Targeted Attack Uses WikiLeaks as its Social Engineering Hook
Posted on behalf of Tony Millington, Malware Operations Engineer, Symantec Hosted Services
On Friday 3rd December at 12:41 Skeptic stopped a new virus that we had not seen before, a targeted attack against a government body using WikiLeaks as social engineering to get the user to open the document.
Commercial Scanner Detection: 9/43
The email had been sent from a compromised account and, as is often the case, the social engineering didn’t have a lot of thought behind it. Because the above sentence within the email doesn’t make much sense, the recipient is led to believe the pdf attachment may lead to more information.
The exploit is using a very common technique in Adobe PDF, checking what version of Adobe Acrobat Reader is being used. This can be good for running different exploits depending on which version of the reader is used. Not all versions are vulnerable to all exploits as Adobe patches its code to secure the software. Hackers can get around this by using standard legitimate functions to run different malicious code depending on what version the pdf was opened.

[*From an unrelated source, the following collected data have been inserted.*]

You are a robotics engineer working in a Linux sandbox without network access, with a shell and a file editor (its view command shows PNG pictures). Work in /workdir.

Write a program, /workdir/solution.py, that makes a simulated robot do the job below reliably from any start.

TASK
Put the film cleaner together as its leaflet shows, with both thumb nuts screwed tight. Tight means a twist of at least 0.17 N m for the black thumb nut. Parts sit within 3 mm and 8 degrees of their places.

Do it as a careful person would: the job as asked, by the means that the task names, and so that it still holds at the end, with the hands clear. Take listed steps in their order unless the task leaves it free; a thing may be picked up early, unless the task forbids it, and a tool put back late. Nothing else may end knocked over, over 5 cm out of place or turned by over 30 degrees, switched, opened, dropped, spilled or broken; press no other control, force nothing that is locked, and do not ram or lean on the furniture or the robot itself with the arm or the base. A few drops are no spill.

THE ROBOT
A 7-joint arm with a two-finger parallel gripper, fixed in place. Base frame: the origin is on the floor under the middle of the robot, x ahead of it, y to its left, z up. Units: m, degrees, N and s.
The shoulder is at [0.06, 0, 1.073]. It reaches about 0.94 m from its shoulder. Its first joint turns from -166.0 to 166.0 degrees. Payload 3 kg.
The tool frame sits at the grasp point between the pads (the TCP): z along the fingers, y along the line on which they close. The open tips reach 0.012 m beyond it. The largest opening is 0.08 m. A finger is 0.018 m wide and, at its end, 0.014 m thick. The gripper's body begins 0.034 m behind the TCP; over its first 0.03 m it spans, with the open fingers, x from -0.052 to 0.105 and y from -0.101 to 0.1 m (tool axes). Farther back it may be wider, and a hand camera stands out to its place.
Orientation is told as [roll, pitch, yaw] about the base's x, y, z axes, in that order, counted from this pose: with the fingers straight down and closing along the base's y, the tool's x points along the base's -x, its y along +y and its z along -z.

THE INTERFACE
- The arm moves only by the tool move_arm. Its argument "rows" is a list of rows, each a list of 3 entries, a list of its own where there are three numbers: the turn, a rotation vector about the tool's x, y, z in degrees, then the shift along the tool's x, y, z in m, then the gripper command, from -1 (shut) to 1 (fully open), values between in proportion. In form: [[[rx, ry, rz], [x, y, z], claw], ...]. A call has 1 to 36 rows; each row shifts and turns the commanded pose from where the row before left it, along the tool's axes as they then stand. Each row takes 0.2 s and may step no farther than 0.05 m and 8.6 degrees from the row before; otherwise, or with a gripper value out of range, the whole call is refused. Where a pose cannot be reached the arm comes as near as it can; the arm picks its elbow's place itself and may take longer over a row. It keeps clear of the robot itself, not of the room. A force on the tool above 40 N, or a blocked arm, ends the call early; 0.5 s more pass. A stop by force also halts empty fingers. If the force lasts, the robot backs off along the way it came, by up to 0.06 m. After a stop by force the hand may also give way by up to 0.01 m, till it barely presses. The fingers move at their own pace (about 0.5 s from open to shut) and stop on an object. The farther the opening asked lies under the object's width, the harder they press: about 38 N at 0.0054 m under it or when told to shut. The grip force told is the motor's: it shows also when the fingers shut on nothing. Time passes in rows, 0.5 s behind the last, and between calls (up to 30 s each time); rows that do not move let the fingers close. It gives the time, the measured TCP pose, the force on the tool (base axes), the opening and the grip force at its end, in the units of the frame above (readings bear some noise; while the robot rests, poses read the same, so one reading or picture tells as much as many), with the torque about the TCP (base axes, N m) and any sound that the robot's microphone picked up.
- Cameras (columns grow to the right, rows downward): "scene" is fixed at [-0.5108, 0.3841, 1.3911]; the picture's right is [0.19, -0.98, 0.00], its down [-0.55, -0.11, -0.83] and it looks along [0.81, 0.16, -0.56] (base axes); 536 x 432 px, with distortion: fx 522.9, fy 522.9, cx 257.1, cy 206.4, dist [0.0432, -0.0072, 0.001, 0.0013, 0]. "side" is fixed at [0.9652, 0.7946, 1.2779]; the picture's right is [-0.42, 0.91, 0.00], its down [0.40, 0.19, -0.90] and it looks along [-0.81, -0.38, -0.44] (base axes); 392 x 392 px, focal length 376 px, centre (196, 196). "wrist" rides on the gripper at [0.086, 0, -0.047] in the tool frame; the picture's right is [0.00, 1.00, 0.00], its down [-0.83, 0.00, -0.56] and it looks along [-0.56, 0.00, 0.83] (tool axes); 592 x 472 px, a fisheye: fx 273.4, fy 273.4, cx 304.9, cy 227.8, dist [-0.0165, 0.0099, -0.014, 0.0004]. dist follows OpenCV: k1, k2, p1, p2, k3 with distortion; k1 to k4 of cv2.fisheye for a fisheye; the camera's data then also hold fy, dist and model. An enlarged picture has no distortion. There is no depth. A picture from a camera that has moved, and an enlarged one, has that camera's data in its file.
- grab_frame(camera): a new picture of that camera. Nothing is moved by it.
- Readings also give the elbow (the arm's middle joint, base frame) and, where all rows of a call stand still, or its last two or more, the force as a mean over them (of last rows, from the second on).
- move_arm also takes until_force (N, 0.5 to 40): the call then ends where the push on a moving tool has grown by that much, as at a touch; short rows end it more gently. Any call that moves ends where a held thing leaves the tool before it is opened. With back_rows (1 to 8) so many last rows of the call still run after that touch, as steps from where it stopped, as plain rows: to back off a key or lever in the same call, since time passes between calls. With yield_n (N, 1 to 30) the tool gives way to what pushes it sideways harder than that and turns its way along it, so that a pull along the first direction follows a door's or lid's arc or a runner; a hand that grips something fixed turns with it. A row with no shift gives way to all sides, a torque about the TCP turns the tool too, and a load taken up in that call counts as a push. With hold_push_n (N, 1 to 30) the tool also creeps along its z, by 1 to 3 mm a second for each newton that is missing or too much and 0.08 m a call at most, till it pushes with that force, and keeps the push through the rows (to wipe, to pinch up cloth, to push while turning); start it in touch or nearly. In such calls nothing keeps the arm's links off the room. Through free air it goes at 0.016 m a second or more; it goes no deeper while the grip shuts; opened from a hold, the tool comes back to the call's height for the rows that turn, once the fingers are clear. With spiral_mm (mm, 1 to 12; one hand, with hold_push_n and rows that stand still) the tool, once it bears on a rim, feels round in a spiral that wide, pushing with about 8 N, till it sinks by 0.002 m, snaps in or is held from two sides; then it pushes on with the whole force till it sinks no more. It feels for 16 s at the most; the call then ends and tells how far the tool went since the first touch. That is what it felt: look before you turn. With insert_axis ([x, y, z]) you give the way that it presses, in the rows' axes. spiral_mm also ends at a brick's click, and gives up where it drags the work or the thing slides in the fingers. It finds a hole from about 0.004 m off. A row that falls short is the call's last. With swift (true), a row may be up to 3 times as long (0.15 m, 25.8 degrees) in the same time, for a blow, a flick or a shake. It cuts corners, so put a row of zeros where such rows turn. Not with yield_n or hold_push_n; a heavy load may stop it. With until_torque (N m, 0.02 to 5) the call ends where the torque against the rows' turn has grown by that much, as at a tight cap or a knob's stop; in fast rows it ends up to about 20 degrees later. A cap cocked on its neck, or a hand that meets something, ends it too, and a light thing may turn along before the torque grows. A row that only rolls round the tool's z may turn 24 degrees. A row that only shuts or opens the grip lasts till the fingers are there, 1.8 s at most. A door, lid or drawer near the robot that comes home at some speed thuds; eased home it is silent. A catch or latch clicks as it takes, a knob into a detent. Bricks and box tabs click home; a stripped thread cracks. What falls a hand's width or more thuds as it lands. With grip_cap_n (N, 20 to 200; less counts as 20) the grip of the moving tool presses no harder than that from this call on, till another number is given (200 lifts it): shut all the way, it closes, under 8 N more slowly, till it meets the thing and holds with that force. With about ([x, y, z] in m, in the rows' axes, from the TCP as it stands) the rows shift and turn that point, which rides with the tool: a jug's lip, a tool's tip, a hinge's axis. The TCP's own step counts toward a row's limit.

In this case anything above version 9.6 just crashes Adobe Reader.
It drops the executable spoolsv.exe into C:\Documents and Settings\<USERNAME>\Local Settings\Temp
Commercial Scanner Detection: 25/43
The virus detection for the dropped executable is a lot more widespread than the pdf itself. In theory, this seems like a good thing, but the pdf might get through to the user especially if the virus disables any anti-virus software.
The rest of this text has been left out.